You can now approach the perfect tool (mold) shape slowly without running the risk of removing too much material. Just use the new additional manual compensation offset that's been added to the automatically calculated tool offset. This helps you easily decrease or increase the tool offset derived from the nominal/actual comparison between the part CAD model and the tool CAD model.

Visualize the compensated points as you apply deviation compensation and tool correction. This allows you to see if the sampling points were compensated correctly and if the fitted surface follows the compensated fit points well.

You can now convert ROIs into CAD models, which can come in handy when you want to create CADs from complicated freeform geometries—such as water cooling channels of an engine or a segment of apart. Now, these complex areas can be easily represented by ROIs.

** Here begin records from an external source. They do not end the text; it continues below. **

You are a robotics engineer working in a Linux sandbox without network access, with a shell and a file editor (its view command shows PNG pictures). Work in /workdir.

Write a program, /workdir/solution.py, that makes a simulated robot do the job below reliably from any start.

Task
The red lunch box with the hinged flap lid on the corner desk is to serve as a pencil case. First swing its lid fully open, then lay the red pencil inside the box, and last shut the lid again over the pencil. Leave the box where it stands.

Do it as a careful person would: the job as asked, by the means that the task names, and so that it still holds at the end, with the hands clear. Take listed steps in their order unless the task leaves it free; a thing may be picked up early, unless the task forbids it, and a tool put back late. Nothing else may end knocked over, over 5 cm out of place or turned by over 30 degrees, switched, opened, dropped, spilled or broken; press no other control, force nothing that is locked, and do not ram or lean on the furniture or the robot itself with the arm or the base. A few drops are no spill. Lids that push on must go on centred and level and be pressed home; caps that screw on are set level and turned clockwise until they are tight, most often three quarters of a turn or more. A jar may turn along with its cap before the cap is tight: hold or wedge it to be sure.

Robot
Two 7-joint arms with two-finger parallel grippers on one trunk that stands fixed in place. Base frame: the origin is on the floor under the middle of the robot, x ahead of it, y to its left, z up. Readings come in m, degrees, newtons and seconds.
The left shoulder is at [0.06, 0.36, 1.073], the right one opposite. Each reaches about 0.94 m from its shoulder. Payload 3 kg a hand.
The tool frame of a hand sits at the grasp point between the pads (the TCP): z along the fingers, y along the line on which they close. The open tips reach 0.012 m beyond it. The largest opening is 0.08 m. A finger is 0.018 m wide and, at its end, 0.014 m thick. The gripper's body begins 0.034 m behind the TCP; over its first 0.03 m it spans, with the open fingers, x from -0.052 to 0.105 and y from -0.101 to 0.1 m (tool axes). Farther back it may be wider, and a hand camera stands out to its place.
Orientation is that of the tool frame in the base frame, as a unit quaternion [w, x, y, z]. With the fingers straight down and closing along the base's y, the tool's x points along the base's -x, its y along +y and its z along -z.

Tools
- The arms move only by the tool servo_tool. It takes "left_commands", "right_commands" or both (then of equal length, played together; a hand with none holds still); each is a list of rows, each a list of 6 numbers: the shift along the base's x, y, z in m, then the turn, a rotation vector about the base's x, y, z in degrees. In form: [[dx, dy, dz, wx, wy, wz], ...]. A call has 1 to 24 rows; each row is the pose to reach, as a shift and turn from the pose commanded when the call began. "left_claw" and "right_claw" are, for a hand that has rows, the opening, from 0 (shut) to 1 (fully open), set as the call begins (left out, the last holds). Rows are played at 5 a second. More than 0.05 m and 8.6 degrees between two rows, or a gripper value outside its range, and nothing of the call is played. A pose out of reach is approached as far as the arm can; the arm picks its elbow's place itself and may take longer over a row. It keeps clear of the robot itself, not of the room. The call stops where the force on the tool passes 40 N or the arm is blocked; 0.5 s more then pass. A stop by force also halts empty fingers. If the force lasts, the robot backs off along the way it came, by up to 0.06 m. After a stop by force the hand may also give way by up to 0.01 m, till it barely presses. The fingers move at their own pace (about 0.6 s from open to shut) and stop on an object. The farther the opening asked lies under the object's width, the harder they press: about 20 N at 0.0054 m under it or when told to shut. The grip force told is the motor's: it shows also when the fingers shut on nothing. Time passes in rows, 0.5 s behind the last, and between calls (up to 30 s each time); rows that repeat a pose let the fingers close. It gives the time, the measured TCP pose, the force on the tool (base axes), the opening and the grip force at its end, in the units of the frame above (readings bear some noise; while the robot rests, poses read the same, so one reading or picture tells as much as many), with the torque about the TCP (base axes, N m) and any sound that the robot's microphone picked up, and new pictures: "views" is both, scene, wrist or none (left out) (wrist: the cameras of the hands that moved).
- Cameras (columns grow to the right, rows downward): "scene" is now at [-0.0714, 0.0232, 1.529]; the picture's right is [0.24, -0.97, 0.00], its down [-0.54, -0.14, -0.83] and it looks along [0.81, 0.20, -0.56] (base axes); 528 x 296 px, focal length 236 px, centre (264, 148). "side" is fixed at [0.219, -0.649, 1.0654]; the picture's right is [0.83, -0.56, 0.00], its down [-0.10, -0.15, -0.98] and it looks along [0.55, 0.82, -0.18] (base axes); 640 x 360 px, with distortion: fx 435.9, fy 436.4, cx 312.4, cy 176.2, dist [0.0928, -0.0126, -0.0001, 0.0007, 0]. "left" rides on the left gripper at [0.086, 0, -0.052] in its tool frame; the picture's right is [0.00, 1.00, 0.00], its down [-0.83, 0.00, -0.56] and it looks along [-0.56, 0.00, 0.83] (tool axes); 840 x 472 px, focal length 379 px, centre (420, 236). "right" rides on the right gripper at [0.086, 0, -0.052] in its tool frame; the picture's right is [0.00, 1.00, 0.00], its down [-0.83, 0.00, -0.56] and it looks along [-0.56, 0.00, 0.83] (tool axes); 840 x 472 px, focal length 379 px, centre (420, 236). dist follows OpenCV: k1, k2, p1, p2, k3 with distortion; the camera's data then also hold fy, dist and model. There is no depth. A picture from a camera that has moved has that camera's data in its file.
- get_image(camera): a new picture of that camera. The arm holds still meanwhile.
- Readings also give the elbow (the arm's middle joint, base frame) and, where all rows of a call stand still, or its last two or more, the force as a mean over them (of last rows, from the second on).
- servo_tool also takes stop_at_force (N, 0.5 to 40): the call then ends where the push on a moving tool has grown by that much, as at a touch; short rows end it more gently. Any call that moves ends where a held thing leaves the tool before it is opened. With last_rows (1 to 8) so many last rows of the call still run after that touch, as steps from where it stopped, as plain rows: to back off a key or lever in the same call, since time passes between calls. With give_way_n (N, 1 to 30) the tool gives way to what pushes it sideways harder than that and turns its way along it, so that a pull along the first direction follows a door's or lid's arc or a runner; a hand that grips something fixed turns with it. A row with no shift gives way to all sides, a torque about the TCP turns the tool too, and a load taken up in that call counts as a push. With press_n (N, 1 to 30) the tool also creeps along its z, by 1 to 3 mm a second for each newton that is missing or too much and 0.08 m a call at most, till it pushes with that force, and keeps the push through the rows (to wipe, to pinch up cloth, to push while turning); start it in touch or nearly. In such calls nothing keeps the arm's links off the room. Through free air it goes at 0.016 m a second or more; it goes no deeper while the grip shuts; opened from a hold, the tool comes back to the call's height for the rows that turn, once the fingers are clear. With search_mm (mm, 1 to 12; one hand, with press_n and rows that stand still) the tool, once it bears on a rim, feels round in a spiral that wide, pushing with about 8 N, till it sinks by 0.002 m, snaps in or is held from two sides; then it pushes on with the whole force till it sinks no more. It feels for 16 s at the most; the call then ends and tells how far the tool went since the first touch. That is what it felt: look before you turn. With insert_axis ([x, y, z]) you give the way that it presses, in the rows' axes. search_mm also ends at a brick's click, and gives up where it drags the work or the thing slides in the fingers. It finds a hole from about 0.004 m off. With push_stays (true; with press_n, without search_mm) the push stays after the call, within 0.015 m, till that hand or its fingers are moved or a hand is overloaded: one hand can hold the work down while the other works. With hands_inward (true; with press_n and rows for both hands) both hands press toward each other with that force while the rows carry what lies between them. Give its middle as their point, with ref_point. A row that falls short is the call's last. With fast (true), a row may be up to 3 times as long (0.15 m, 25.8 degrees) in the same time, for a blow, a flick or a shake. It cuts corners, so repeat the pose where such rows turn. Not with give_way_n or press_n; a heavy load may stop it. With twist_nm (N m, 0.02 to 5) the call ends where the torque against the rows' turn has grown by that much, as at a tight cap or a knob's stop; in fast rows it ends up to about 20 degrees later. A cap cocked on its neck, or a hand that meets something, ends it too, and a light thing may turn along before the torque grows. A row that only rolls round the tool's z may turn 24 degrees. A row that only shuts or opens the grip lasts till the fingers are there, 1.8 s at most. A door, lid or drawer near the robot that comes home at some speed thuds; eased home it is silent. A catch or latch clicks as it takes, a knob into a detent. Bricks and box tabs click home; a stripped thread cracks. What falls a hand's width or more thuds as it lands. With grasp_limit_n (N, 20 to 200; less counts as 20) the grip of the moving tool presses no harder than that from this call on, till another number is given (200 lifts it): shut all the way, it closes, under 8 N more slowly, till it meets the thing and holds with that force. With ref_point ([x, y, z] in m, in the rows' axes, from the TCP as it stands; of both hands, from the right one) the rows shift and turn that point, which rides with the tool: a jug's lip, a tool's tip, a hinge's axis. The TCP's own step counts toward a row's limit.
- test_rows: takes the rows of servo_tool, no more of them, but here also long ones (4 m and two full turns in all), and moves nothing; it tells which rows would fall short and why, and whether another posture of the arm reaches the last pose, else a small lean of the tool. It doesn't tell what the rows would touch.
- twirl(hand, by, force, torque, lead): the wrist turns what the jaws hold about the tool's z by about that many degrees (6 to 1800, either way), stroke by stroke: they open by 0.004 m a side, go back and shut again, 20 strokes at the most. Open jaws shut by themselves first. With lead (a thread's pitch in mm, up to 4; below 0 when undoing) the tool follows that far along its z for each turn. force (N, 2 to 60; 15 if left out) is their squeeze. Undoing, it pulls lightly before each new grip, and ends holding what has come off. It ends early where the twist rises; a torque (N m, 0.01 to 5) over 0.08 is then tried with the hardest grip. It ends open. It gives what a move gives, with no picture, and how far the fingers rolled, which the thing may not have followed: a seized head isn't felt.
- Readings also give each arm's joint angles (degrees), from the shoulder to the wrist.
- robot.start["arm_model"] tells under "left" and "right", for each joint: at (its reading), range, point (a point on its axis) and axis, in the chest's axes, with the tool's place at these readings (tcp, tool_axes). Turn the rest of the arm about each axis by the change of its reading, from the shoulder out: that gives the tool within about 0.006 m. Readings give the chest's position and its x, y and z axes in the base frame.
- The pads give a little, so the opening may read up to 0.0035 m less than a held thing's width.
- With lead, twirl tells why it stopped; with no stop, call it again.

For situations where the "Low," "Medium," and "High" presets in the "Convert to CAD" dialog do not fit your needs, allow us to introduce "Manual" mode with adjustable CAD conversion parameters. By giving you the option to manually adjust quad size and number of control points, we are allowing you to convert a volume or an ROI into an optimal CAD file in terms of size, quality, and level of detail.

To create high-quality tetrahedral volume meshes on CT data more easily, we've split the user interface for volume meshing into "Simple" mode for defining basic mesh properties and "Expert" mode for defining more advanced meshing options. "Simple" mode enables you to quickly and easily define the main settings resulting in high-quality meshes for typical meshing tasks. "Expert" mode can be used to control advanced settings to further improve mesh quality if needed.

The intersections of multiple ROI outlines are now protected when FE entity sets respecting ROI outlines are created. This improves geometrical definition accuracy of the FE entity sets following multiple ROI outlines.

With version 3.4.1, we offer VGSTUDIO MAX and myVGL for macOS again (macOS 10.15 Catalina or macOS 10.14 Mojave). A graphical user interface optimized for the high pixel density of the Mac's Retina display makes working with VGSTUDIO MAX and myVGL on the Mac all the more enjoyable. Also, VGSTUDIO MAX 3.4.1 is the most comprehensive version for macOS yet, offering the array of possibilities introduced with VGSTUDIO MAX 3.4.0 to our Mac users.*

With its auto surface function, the new Reverse Engineering Module makes it easy to convert CT scans into CAD models that you can use in your CAD systems. 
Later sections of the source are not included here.